Tuesday, October 29, 2013

Lou Reed

So I've been really torn-up about Lou Reed.

The death of public figures usually doesn't upset me. Their lives haven't affected mine, not personally at least, merely in the way they shape
culture. Typically, I reserve grieving only for people I know. That changed when I heard of Christopher Hitchens' death. I knew he was very ill, but the news gig like a thunderbolt as I sat in a taxi to Paris CDG--the worst airport in the world. I immediately began sobbing. He seemed like such a genuine and earnest human being, and I was shocked he was gone.

Anyway, back to Lou Reed. On Sunday afternoon, I was sitting in Nathan's family childhood home in New Jersey, talking to his grandparents. Nathan casually and silently passes me his phone: a text from Pete: LOU REED IS DEAD. OMG. I immediately Google on my phone, and it's true. I can't believe it. He was only 71. All of this happens without breaking conversation with the grandparents, so my shock is silent.

But it doesn't really hit me until later, when we start listening to Velvet Underground and solo Lou Reed songs. It's then that I realize how far back I go with Lou.

Listening to something off of Velvet Underground, I think Pale Blue Eyes, I suddenly remember being seventeen and listening to the same song as we toured college campuses. I think it was either Haverford or Swarthmore. I don't remember much else from the trip, but I recall pulling up a verdant drive and passing some school's arboretum as the Velvet Underground played.

My initial exposure to Lou Reed is via the Velvet Underground, when I'm 16 or so, and initially discovering rock music. This discovery came alongside that of (oddly enough) Belle as Sebastian, Joy Division, and the Smiths.

Later I got into his solo work, specifically Transformer and his most cracked-out album, Street Hassle.

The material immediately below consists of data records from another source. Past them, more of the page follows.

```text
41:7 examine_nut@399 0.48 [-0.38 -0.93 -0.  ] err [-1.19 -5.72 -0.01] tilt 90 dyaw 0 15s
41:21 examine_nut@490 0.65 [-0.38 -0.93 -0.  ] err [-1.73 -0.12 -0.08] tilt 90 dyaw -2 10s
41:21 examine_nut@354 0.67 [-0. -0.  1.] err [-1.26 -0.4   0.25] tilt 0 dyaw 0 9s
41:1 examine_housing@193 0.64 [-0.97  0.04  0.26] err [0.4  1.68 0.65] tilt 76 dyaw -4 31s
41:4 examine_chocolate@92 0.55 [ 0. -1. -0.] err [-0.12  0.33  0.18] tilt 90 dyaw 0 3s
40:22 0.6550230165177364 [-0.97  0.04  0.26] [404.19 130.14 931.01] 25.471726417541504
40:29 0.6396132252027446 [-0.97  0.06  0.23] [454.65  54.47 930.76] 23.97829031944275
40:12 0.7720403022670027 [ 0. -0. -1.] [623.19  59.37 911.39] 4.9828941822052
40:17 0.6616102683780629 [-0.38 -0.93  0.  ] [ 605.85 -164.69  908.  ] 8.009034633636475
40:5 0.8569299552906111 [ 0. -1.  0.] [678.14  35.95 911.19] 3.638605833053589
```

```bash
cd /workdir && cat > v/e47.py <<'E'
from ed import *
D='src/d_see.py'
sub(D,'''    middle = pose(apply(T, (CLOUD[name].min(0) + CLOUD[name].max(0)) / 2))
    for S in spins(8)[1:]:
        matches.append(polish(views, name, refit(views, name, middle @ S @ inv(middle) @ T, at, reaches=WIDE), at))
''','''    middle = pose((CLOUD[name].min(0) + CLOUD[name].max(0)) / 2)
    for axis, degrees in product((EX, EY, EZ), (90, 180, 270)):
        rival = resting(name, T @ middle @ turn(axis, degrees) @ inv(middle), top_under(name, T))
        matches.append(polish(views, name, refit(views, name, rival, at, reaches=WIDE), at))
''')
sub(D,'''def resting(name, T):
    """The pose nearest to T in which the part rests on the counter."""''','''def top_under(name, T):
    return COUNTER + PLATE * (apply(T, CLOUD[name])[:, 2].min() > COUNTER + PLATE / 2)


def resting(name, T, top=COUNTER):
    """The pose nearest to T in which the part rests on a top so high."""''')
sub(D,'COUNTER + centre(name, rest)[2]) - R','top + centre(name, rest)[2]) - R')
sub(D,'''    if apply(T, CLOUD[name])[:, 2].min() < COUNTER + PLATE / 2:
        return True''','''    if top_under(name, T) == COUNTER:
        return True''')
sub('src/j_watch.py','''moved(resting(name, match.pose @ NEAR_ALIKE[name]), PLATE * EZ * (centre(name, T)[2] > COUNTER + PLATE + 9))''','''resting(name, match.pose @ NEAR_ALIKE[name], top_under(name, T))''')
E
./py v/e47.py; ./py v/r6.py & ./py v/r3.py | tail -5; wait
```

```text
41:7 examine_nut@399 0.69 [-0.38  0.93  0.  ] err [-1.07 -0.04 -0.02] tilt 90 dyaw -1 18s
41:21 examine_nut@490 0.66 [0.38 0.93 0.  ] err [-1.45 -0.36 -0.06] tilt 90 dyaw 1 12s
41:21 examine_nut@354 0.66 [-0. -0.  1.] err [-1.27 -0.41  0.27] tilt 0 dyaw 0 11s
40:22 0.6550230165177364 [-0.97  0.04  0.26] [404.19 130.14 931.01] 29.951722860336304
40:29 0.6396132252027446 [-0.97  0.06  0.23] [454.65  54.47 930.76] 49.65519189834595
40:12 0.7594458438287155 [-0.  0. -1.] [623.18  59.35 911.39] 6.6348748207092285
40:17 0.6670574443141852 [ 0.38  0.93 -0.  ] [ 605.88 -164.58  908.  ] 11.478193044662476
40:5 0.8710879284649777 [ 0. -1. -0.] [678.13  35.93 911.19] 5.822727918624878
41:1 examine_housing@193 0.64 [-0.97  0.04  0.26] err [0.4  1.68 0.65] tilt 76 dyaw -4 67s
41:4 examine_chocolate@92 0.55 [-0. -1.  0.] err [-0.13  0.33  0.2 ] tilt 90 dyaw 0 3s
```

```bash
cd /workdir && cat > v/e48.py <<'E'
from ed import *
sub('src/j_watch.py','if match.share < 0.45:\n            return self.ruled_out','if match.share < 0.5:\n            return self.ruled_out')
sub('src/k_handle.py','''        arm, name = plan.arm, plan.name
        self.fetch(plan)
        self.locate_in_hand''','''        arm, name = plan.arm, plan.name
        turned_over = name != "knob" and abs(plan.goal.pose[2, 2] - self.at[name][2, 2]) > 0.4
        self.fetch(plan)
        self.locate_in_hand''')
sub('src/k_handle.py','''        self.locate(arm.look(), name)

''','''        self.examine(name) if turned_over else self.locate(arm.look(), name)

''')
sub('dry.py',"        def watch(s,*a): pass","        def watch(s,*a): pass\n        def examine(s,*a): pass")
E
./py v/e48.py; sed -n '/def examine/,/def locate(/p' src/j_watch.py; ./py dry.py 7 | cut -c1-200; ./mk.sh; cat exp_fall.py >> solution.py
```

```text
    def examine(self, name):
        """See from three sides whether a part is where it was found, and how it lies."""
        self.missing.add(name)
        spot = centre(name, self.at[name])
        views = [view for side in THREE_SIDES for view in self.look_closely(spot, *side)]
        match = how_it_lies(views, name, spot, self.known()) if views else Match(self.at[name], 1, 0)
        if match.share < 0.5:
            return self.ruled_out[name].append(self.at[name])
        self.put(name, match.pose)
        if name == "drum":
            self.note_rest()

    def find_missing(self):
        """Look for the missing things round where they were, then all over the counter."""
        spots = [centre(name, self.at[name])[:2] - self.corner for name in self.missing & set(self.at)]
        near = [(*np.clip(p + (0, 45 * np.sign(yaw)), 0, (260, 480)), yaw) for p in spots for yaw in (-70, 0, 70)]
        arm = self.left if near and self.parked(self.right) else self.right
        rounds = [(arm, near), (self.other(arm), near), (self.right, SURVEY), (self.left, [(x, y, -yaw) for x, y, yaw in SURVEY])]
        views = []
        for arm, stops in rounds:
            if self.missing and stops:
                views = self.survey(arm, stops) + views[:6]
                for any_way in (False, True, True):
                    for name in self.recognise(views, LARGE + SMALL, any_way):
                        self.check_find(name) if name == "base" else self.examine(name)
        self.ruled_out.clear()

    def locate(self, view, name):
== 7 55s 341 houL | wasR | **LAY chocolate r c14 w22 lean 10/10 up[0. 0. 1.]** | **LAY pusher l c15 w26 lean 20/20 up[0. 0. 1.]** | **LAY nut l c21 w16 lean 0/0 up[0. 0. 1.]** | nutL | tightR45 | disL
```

When I graduated high school, a close family friend pulled some strings and got us tickets to the sold-out lecture Lou Reed was giving at the Warhol museum. It was incredible. Sure, he looked more like the principal from the Breakfast Club than the Rock n Roll Animal, but it was incredible nonetheless. I did ask a question during Q&A. About poetry. And I had some books signed. It is a really special memory, and certainly the coolest graduation present I have ever received.


When I first met Nathan and we exchanged mix cd's (as couples do early in their relationship), the CD he made for me included the Velvet Underground b-side "She's my Best Friend" which previously I had not heard.

The list goes on, ad nauseum. Beyond the personal connection I feel, I think New York has lost someone special. Rarely has an artist identified so strongly with the aesthetic and ethos of a city, as Lou Reed did New York. Maybe one day Laurie Anderson will pull a Yoko and commission a Lou Reed "Strawberry fields". It's highly unlikely, and I honestly wonder what a formal memorial to him would look like, given that his works are marked by beyond innovative, anti-establishment, and against the grain. I'll conclude my ramblings on the topic to note that the world has lost a thoroughly unique soul.